Ндеуп произвел на меня более сильное впечатление, чем многие формы групповой терапии, практикуемые в наше время в США. Он позволяет иначе взглянуть на недуг депрессии – как на нечто внешнее по отношению к человеку, который им страдает, нечто отдельное от него. Он дает организму встряску, и это действительно может переключить биохимию мозга на высшую передачу – словно ЭШТ, не подключенная к сети. Он влечет за собой опыт близкого общения с людьми. Он включает в себя тесный физический контакт с другими.

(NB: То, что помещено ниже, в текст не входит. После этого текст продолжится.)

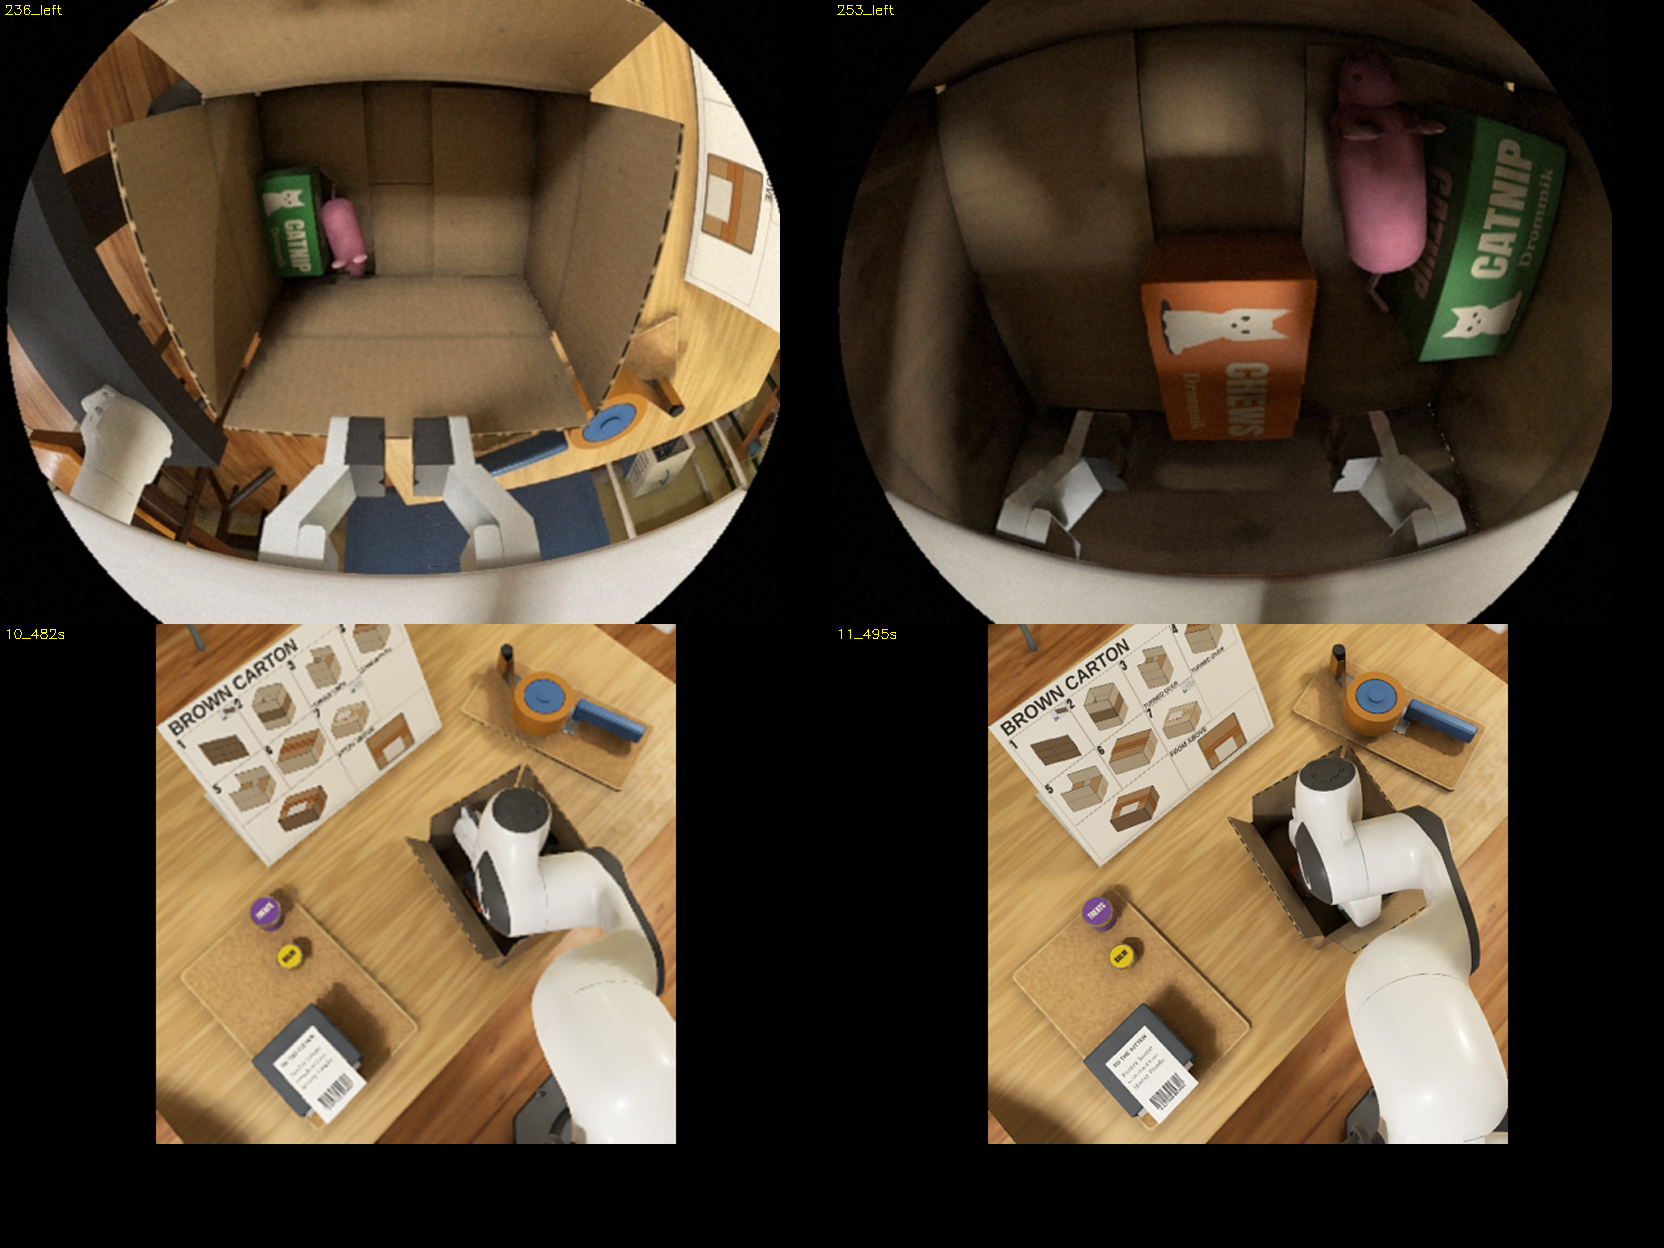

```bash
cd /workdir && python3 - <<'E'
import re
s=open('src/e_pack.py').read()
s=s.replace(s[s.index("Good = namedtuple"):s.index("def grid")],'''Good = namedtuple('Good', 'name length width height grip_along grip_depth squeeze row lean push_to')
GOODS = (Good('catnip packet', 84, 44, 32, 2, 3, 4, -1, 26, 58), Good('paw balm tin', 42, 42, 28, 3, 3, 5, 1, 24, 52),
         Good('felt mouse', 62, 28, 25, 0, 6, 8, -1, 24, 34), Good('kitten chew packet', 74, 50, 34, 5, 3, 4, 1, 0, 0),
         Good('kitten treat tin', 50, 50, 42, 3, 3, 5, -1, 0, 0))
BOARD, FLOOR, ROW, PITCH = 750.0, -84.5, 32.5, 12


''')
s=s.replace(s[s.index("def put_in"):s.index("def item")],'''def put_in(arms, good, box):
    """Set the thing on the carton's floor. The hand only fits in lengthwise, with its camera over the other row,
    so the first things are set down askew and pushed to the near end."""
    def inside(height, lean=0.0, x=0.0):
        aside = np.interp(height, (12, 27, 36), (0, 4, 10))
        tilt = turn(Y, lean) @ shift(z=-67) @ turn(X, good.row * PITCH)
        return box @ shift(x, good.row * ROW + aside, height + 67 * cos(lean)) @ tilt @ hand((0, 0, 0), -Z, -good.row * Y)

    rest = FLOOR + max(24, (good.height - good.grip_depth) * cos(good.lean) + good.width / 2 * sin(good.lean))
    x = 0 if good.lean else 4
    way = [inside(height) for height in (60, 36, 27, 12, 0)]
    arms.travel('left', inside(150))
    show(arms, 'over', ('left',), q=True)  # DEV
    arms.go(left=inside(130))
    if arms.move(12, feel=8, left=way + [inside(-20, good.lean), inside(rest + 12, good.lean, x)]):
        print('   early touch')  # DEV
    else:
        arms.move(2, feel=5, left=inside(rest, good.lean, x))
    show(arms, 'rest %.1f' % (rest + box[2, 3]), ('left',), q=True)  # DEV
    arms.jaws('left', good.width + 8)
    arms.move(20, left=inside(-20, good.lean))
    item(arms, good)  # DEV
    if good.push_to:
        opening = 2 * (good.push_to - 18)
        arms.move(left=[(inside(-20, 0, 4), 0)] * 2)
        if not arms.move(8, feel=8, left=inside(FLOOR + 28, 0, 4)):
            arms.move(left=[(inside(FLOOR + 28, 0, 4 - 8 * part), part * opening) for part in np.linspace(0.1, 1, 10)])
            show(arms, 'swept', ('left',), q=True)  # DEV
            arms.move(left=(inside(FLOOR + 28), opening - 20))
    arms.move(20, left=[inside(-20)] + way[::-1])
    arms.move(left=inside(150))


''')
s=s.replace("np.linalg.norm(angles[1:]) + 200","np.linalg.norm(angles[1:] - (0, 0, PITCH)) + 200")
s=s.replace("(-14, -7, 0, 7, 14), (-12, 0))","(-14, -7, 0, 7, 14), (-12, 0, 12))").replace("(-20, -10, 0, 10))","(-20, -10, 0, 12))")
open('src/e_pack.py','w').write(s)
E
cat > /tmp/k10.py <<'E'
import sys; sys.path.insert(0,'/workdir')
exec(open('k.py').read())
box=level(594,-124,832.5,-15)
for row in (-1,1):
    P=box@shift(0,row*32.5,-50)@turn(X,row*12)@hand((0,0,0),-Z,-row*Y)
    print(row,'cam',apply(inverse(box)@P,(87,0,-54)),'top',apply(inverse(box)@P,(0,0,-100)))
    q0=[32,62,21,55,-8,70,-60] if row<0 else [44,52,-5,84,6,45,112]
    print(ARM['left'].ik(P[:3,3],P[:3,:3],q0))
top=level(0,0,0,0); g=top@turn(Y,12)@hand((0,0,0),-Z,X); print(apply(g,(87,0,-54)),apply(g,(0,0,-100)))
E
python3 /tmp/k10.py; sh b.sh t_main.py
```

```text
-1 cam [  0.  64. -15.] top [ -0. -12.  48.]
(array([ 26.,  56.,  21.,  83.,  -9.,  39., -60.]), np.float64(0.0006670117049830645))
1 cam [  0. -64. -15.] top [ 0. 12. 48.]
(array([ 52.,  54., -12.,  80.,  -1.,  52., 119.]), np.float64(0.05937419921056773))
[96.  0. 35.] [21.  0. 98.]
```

Он напоминает о смерти, но в то же время подтверждает, что сам ты живой, теплый, деятельный. Он заставляет страдальца много двигаться физически. Он дает подстраховку – конкретную процедуру на случай рецидива. И он полон бодрой энергии – само воплощение движения и звука. Наконец, это – ритуал, а действенность любого ритуала – будь то обмазывание кровью барашка и петушка или беседа с дипломированным психотерапевтом о том, чем занималась ваша мать, когда вы были маленьким, – не стоит недооценивать. Смесь таинственности с конкретностью всегда очень могущественна. Как выбрать из этого моря средств от депрессии? Каков оптимальный способ лечить этот недуг? Как сочетать неортодоксальные средства с более традиционными? «Я могу дать ответ, который был верным в 1985 году, – говорит Дороти Арстен, специалист по личностно ориентированной психотерапии, изучившая мириады систем лечения. – Могу дать ответ, который был верным в 1992-м, могу дать тот, что был верным в 1997-м, и могу дать тот, что верен сейчас. Но зачем? Я не могу сказать, какой ответ будет верен в 2004-м, но могу сказать, что он определенно будет не тем, который верен сегодня». Психиатрия так же подвержена моде, как и любая другая наука, и кажущееся откровением в один год становится глупостью в другой.